The PID namespace isolates process IDs allowing processes in different PID namespaces to be assigned the same identifiers without conflicts.

The CGroup namespace isolates the cgroup root directories which helps to confine containerized processes. Process Containers were released in 2006 and subsequently renamed to control groups (cgroups) due to the overuse of the term container. A control group is a group of processes that can be configured with a specific limitation of CPU time, memory utilization, and network utilization, monitored, and modified at run time.

In 2008, Linux Containers (LXC) was released as a way to manage containers combining cgroups and namespaces. In 2013, Docker was released as an open source project that added to the LXC technology with additional container management tools. In 2014, Docker replaced LXC with libcontainer to add additional functionality, and increase stability when interfacing with namespaces and cgroups.

Comparing Virtualization to Containerization

Where server virtualization generally abstracts at the hardware driver level, containers work at the operating system level. As with server virtualization, containers solve the problem of supporting running an application reliably and consistently in an isolated environment with identical dependencies, libraries, binaries, and configurations.

The key difference between the server virtualization and containerization is the isolation level. With virtualization, a single hypervisor may host multiple virtualized operating systems, each with its own independent kernel. With containers, a single Linux kernel may host multiple containerized applications.

Virtual machines are typically several gigabytes, because they need to include a complete runnable operating system image, rather than delegating this to the host platform. On the other hand, containers encapsulate the application, which is often no more than a few megabytes.

Similarly, VMs boot up time is similar to a physical machine as the virtual hardware initializes and the kernel loads, which can take several minutes. Hardware initialization and kernel loading aren’t required by containers, so they can be launched and spun down in seconds as needed.

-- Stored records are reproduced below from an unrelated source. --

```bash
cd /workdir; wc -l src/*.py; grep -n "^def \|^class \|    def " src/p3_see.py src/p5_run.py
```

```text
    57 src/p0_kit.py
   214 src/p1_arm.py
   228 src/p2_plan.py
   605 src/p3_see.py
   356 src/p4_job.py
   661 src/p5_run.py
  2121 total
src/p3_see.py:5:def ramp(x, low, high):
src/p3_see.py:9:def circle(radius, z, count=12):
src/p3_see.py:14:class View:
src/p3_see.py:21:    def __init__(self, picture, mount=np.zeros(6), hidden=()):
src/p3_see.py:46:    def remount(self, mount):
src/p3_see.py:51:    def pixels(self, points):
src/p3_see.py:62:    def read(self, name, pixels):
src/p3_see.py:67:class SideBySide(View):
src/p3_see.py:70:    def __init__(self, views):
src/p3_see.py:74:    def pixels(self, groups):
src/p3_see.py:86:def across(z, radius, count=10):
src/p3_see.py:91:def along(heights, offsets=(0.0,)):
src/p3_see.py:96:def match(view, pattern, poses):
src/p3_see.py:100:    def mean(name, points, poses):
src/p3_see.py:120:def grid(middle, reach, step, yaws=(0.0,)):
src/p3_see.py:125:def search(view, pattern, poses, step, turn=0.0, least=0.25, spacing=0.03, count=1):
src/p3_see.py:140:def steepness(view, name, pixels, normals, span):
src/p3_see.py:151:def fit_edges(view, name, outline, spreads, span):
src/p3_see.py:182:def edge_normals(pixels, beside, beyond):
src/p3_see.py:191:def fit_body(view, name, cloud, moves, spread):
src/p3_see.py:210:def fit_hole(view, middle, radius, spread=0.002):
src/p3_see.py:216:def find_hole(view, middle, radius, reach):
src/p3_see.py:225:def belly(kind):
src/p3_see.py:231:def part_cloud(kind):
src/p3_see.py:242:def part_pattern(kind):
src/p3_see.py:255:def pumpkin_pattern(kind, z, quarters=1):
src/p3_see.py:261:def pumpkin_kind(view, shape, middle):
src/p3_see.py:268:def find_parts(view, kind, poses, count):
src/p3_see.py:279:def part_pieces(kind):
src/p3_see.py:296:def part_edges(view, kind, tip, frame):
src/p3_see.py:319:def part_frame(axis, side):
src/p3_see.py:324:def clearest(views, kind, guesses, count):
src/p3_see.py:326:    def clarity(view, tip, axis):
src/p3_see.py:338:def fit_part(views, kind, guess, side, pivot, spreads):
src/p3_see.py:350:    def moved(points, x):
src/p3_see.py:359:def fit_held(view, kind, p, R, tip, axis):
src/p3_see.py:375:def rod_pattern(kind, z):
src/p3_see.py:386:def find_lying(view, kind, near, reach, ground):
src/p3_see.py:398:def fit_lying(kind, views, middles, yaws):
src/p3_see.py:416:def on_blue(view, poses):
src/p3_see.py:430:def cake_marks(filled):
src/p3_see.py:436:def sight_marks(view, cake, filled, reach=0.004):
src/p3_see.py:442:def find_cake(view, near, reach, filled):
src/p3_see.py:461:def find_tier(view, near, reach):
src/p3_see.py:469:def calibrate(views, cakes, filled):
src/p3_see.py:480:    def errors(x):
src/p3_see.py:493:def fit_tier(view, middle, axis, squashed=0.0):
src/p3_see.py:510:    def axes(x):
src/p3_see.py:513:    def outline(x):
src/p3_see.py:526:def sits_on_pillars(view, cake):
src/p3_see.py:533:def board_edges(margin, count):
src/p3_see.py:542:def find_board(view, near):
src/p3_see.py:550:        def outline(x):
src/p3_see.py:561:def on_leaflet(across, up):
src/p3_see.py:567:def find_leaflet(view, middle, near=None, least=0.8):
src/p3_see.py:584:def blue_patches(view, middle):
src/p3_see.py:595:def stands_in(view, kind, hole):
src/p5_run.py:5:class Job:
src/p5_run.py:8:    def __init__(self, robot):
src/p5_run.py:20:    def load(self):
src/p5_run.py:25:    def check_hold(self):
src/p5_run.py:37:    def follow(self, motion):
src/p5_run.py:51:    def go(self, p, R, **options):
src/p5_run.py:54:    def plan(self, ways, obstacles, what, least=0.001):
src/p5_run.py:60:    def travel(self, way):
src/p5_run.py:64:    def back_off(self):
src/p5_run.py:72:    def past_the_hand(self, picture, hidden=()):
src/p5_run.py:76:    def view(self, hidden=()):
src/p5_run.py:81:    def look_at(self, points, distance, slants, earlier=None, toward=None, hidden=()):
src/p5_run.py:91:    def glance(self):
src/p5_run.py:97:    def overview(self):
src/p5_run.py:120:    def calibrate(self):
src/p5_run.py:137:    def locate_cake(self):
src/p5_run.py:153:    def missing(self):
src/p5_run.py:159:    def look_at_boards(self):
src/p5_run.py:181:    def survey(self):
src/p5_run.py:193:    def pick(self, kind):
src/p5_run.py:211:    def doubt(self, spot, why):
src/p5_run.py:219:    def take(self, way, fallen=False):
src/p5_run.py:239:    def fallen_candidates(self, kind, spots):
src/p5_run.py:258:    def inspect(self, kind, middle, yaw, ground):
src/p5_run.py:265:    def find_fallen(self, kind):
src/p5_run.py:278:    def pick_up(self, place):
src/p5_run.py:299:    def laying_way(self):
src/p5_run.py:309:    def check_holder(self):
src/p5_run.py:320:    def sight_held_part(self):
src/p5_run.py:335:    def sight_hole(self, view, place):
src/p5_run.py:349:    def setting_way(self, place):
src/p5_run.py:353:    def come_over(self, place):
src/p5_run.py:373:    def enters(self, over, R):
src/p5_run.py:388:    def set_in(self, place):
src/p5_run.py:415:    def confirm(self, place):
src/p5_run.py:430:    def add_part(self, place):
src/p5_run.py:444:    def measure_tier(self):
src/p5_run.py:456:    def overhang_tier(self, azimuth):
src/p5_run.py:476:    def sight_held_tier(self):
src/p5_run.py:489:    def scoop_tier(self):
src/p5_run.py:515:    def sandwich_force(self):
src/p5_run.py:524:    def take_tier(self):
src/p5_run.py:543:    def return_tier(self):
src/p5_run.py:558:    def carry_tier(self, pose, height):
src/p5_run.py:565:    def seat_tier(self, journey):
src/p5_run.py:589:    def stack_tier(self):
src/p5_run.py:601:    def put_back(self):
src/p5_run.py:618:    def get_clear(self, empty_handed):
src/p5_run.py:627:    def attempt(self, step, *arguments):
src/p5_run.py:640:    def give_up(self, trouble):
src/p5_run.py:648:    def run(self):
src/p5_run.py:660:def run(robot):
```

Containers are thus ideal for running many application instances on the same host operating system, while virtual machines are better suited for running a more heterogenous mix of operating systems on shared host server hardware.

Wrapping Up

In this chapter, I examined virtualization and container fundamentals through examining their impact on cloud computing and the general application infrastructure landscape. You should have a solid definition of virtualization and containers now, as well as understand the technology that makes up containers.

In the next chapter, let’s revisit Docker as a tool with Containers in Practice going beyond just the basics introduced in the local development environment. I’ll introduce Docker objects and architecture.